Segundo a tradição, o evento da transfiguração ocorreu 40 dias antes da crucificação, ela é a ponte que introduz no calvário e por fim na ressurreição, situada antes do anúncio da paixão e da morte, prepara-os para a compreensão deste mistério. Quase que na mesma dinâmica a Igreja celebra a festa 40 dias antes da Exaltação da Santa Cruz, ou seja, no dia 6 de agosto. Desde o século V, a Igreja faz memória daquele dia em que o Pai dá testemunho do Filho diante de Pedro, João e Tiago.
De forma quase idêntica, a transfiguração é narrada pelos evangelhos sinóticos, Jesus tomou consigo Pedro, Tiago e João, seu irmão (Cf. Mt 17,1). São João Crisóstomo afirma que estes foram escolhidos pois “Pedro amava a Jesus mais do que os outros, João porque era amado por Jesus mais do que os outros, e Tiago porque se unira na resposta do irmão: ‘Sim, podemos beber do teu cálice’ (cf. Mt 20,22).”
Há na transfiguração uma nova manifestação trinitária, após a ocorrida no batismo a voz do Pai dá testemunho, o Espírito ilumina e o Filho recebe e manifesta a palavra e a luz. Para mergulharmos no sentido profundíssimo desta festa recorreremos a iconografia cristã, que traz para nós o Ícone da transfiguração do Senhor, também chamado de Ícone da Luz, pois é exatamente disso que fala.
A cena mostra Cristo que sobe com os três apóstolos ao monte Tabor e lá se transfigura diante deles. “Seu rosto resplandeceu como o sol, suas vestes tornaram-se brancas como a luz, tão brancas que nenhuma lavadeira do mundo poderia alvejá-las” (Cf. Mt. 17,2; Mc.9,3).

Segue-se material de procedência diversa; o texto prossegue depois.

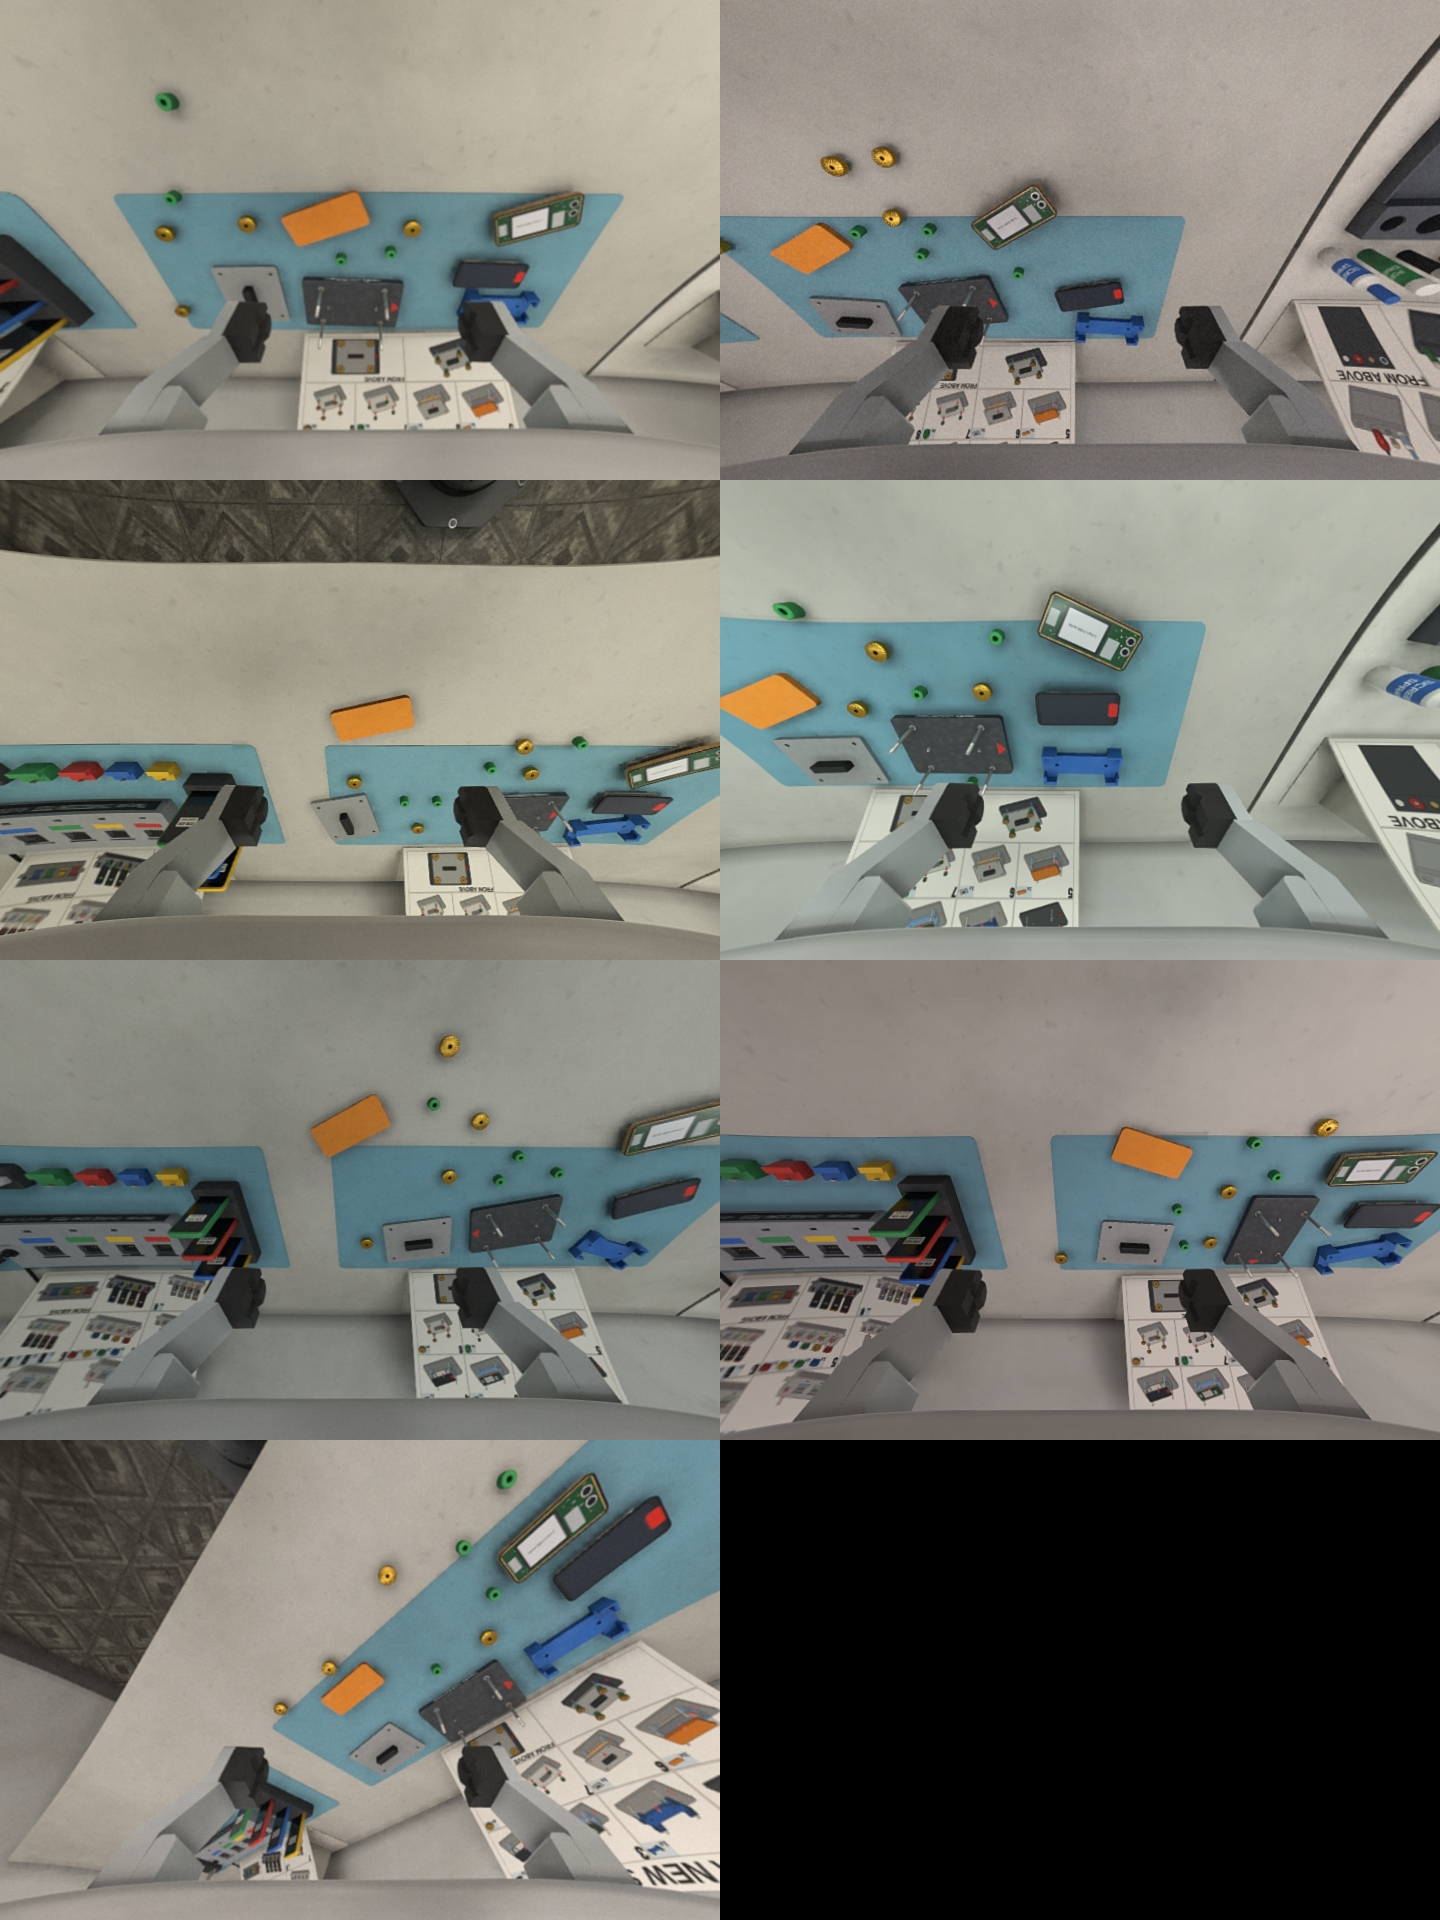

Aparecem então Moisés e Elias, que conversavam com Jesus. Os apóstolos caem com a face em terra diante de tamanha glória. Pedro ousa elevar o olhar e diz: “Rabbi, é bom estarmos aqui; vamos erguer três tendas: uma para ti, uma para Moisés, outra para Elias”. Eis que apareceu uma nuvem que os encobriu e dela veio uma voz que dizia: “este é meu Filho bem-amado, ouvi-o!”. Logo após, não viram mais ninguém, a não ser Jesus, só, em sua simplicidade humana, com eles.
O monte
A montanha é nas sagradas escrituras o Lugar da revelação de Deus, é precisamente no Horeb que Deus dá-se a conhecer a Moisés, essa manifestação é como a transfiguração, expressa o desejo de Deus de dialogar com o homem, de tornar-se parte de sua vida. Dialogo é sinônimo de oração, amizade com Deus, conhecimento de Deus; é no alto do monte que Deus se revela, foi assim com Moisés, com Elias e agora com os discípulos aos quais Cristo deseja levar aos cumes do Seu conhecimento.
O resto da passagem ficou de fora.